Écouter le culte :
Que pensez-vous valoir ?
Voici la question qui nous est lancée ce matin.
Qu’elles nous étonnent, nous parlent, nous dérangent ou nous stimulent, les paraboles que Jésus raconte toujours nous bousculent et nous remettent en question.
Dans la parabole d’aujourd’hui, il est question d’argent et de la manière d’en faire profit.
Mais, au-delà de l’aspect pécuniaire, nous est posée la question de notre propre valeur.
Apparemment, le maître accorde beaucoup de crédit à ses serviteurs – même à celui qui reçoit le moins : ce sont en effet des sommes considérables qu’il leur confie ! (1 talent, ça peut paraître peu, mais pour l’époque, d’après ce que j’ai lu, cela représentait environ 6000 francs - ; donc 12'000 pour le 2ème serviteur, et 30'000 pour le 1er !)

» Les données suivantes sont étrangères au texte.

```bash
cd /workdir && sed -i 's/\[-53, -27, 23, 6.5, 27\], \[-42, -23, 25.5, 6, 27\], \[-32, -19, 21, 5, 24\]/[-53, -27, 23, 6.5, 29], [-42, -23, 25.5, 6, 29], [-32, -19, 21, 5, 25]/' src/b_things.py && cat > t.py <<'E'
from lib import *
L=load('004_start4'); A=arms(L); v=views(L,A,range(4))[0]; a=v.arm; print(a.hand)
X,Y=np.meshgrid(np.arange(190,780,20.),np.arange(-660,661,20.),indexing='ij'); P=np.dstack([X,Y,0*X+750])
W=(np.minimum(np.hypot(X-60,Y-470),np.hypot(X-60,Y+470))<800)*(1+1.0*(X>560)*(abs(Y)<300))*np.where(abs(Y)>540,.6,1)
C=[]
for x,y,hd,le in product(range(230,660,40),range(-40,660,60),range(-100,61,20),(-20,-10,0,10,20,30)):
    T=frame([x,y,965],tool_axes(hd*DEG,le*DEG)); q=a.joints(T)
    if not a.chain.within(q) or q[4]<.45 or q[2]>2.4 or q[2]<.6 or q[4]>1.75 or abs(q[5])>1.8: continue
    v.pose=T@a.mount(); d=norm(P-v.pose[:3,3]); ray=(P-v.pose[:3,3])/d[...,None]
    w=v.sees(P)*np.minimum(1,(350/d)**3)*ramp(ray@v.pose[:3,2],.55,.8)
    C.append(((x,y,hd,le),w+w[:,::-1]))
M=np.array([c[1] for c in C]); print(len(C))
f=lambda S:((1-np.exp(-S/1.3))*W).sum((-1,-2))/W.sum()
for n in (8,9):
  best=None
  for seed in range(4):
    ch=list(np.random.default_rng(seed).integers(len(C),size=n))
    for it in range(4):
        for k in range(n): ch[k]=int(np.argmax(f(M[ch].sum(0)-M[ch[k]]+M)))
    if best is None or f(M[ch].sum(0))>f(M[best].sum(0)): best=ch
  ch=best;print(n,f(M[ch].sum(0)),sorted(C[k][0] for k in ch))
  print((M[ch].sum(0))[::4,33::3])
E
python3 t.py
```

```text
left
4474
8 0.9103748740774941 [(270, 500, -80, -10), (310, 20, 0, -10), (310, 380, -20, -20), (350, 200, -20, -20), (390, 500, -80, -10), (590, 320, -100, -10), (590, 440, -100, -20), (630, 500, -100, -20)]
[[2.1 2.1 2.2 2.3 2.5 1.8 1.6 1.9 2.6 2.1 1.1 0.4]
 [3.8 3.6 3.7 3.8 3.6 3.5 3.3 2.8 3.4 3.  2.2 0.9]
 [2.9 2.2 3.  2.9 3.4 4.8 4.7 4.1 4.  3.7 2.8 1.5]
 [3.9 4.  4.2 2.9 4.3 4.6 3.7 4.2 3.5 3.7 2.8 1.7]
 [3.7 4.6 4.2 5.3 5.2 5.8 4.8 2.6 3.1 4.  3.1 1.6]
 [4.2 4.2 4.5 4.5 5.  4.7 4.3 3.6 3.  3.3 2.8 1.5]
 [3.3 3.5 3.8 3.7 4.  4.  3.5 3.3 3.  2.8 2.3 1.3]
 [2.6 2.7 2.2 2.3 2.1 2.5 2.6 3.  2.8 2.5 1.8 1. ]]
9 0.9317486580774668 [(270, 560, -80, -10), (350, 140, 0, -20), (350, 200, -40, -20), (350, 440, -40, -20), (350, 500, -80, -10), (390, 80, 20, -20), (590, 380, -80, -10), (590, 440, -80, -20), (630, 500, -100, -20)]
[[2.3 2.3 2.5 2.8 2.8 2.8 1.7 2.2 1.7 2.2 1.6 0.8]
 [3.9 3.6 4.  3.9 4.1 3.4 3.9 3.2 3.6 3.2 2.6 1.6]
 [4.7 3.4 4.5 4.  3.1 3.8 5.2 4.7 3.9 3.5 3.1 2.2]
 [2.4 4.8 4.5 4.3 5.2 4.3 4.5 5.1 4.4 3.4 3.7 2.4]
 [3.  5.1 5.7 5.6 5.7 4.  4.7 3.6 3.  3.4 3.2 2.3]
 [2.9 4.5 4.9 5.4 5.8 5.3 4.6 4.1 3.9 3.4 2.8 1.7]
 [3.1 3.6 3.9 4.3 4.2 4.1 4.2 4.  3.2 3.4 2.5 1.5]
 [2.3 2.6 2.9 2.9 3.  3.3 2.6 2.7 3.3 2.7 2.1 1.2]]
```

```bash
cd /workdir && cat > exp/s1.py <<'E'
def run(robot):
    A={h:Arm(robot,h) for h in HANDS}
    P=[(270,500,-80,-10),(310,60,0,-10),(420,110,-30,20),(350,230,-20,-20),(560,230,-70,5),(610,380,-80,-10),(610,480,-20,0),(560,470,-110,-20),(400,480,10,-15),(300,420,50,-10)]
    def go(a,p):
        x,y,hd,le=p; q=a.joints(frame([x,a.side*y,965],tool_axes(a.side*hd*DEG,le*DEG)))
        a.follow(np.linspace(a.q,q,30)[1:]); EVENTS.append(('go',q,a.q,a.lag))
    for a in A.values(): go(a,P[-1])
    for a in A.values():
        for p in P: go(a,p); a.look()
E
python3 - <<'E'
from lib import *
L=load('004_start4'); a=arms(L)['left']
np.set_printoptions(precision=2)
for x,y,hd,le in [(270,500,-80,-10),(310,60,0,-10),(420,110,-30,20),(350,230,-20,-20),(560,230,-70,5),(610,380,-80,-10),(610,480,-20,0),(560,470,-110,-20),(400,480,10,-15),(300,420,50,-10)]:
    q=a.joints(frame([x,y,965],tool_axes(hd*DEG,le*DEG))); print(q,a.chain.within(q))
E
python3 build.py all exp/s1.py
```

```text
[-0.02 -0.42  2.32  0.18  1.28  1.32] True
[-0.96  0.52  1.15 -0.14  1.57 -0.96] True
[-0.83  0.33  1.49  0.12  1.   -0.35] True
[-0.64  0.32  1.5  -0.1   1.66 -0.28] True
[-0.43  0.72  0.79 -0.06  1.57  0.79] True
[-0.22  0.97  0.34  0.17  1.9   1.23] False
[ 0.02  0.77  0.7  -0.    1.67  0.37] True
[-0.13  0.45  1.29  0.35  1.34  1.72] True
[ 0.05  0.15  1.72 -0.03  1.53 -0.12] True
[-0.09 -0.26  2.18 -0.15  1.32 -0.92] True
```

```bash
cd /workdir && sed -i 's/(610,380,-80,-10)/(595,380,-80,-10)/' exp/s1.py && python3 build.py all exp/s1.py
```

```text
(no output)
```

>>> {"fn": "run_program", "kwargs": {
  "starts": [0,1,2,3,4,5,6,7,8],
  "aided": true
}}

C’est une question de confiance : confiance, d’une part, que le maître accorde à ses serviteurs, et confiance, d’autre part, à laquelle sont appelés les serviteurs. Le 3ème d’entre eux manque de cette confiance, tout d’abord envers lui-même, comme s’il se disait : “Je risque de tout perdre. Il vaut mieux que je mette tout cela en lieu sûr”. Mais cela démontre aussi un manque de confiance envers son maître ; il en a peur. Il semble se dire : “Il m’a donné une tâche trop dure pour moi ! Et si j’échoue, il risque de me le faire payer.”
Le maître va se sentir trahi dans sa confiance par ce serviteur. Plus que sa paresse, il lui reproche son attitude timorée. Il est blessé peut-être aussi par l’image négative véhiculée par celui-ci. Le 3ème serviteur n’a pas su voir les potentialités que le maître a discernées en lui ; il n’a pas su voir le cadeau. La déception du maître et sa colère se manifesteront en proportion.
Si la sévérité de son jugement nous heurte, il y a cependant plusieurs aspects qui peuvent nous rejoindre.
Je me suis toujours sentie concernée par ce qui arrive au 3ème serviteur. On se met facilement à sa place, parce que l’on sait bien que nous aussi, parfois, nous agissons ainsi.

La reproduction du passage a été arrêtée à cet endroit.